Da sprang Hanno von der Droschke, als hätte er etwas äußerst Wichtiges vergessen, schnellte zurück zum Hotel, um einen gar zu tiefen Knicks vor den Herrschaften zu machen und sich für die wohltuenden Wochen zu bedanken, bevor er mit einem Satz wieder auf seinem angestammten Sitzplatz war.

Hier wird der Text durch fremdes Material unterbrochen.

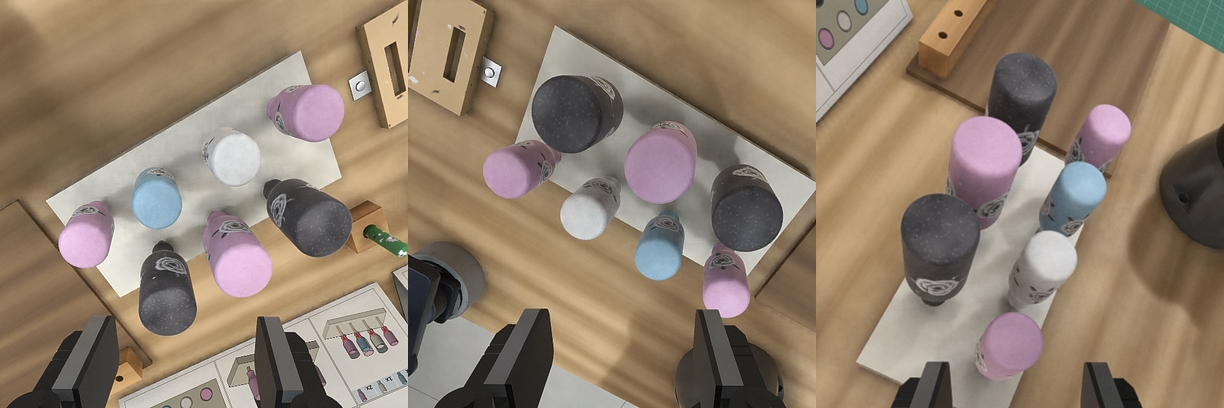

„Ja ja“, sagte Gerda, als die Kutsche sich in Bewegung setzte und sie und Ida aus dem Fenster ein letztes Mal zum Abschied winkten. „Der Junge macht es richtig. Schnell und schmerzlos muss es sein, wie ein Pflaster, das man abreißt. Dann wird man auch nicht wehmütig!“
Ida nickte, setzte nach einer kurzen Pause jedoch kummervoll hinzu: „Aber er wird schon noch Fernweh bekommen, der Arme. Spätestens, wenn er wieder in der Schule ist und an die vier Wochen zurückdenkt.“
Die letzten Worte sprach sie, als redete sie von etwas längst Vergangenem.